Now, the AMA's lobbying interests in defeating the Republican plan, and their fairly transparent worries about all those folks who won't provide them with guaranteed payment, eg insurance payments, doesn't mean that the Republican plan is good, it just means that the AMA and other stakeholder lobbyists like the insurance lobbyists of AHIP should stop playing Americans for fools.
The Huffington Post desperately tried to elevate the AMA lobby's motives, even throwing in a little Latin for the old-time and barely honored ethic of doctors, the obsolete first do no harm standard. Read a sentence further, and you'll understand why frankly, lobbyists for the medical profession are probably not the noble carriers of the torch for consumers as they worry about the unavailability of medical services for people without health insurance.
But before waxing unjustifiably sentimental, grabbing onto the AMA's words like an abused spouse focuses on the abuser saying he or she is sorry and believing it, consider a little bit of reality of what the AMA lobby has helped bring us.
The AMA has brought us physician demands that they be paid like godlike fortune tellers for discouraging people with certain life-threatening illnesses from pursuing more care, including a focus on the cost of such action in end of life "counseling". That little tidbit was an Obamacare gift to the lobby, courtesy of CMS in 2015.

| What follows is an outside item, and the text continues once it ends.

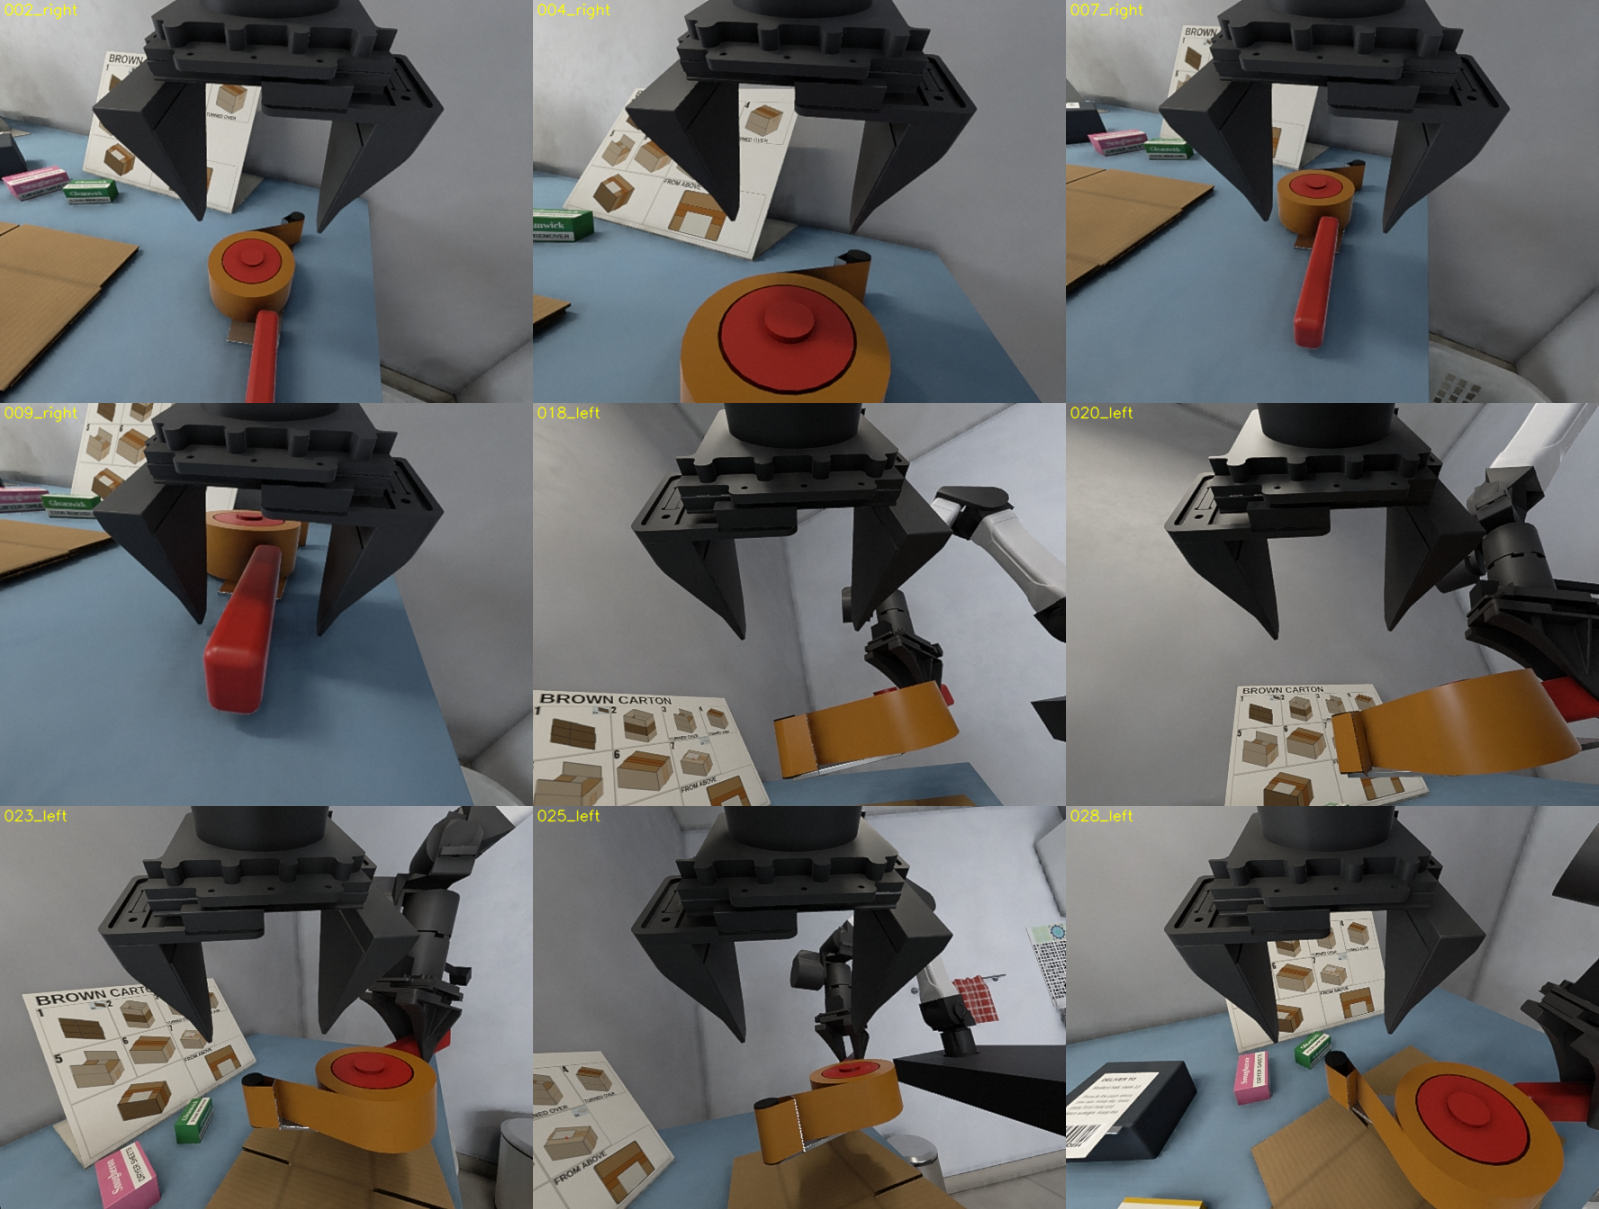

And then there's forced wellness, the government-insurance company-physician combo that is the farce of insurers getting more information from you by essential benefits including tests that you're often forced to take before obtaining any treatment that actually encourages the practice of defensive medicine that protects only physicians, because the tests are given for "free," though in order to give the free tests, less coverage is available for needed medical services in the form of Obamacare's unconscionable increases in copayments, coinsurance and deductibles, meaning that if you actually NEED care, you're in a financial world of hurt.
Now, combine that piece of info with the fact that medical error is the third leading cause of death in our country AND that defensive medicine is a practice with the sole purpose of protecting physicians while exposing people to often unnecessary testing and you'd have to be pretty thick-headed to think that the AMA is worrying about first do no harm.
It may have doctor members, but the AMA is a physician lobby and as such seeks maximum bucks and preferential policies for its members. It is that hat that it's wearing when it worries about lost insurance, not people's health.
Then there's the reality that although the Huffington Post is quoting Latin and underscoring the nobility of the lobby's worries today in its pronouncement that the AMA is slamming the Republican plan, pretty obviously because it threatens the guaranteed government cash cow of Medicaid that might cut into their members' incomes, it was the same Huffington Post that noted how unimportant the AMA is when the publication joined in criticizing the AMA lobby's endorsement of Donald Trump's Secretary of Health and Human Services, Tom Price in December of 2016.
In that instance, the Huffington Post emphasized that "Indeed, the American Medical Association’s inclusive-sounding name doesn’t mean it represents the opinions or will of all or even most doctors," Huffington Post, 12/8/2016, Erin Schumaker, "Disappointed by the AMA, Doctors Start a New Organization to Fight Trump's Healthh Care Policies."
The noble first do no harm? Sorry, not buying it. The AMA is a lobby and it's about money for its members.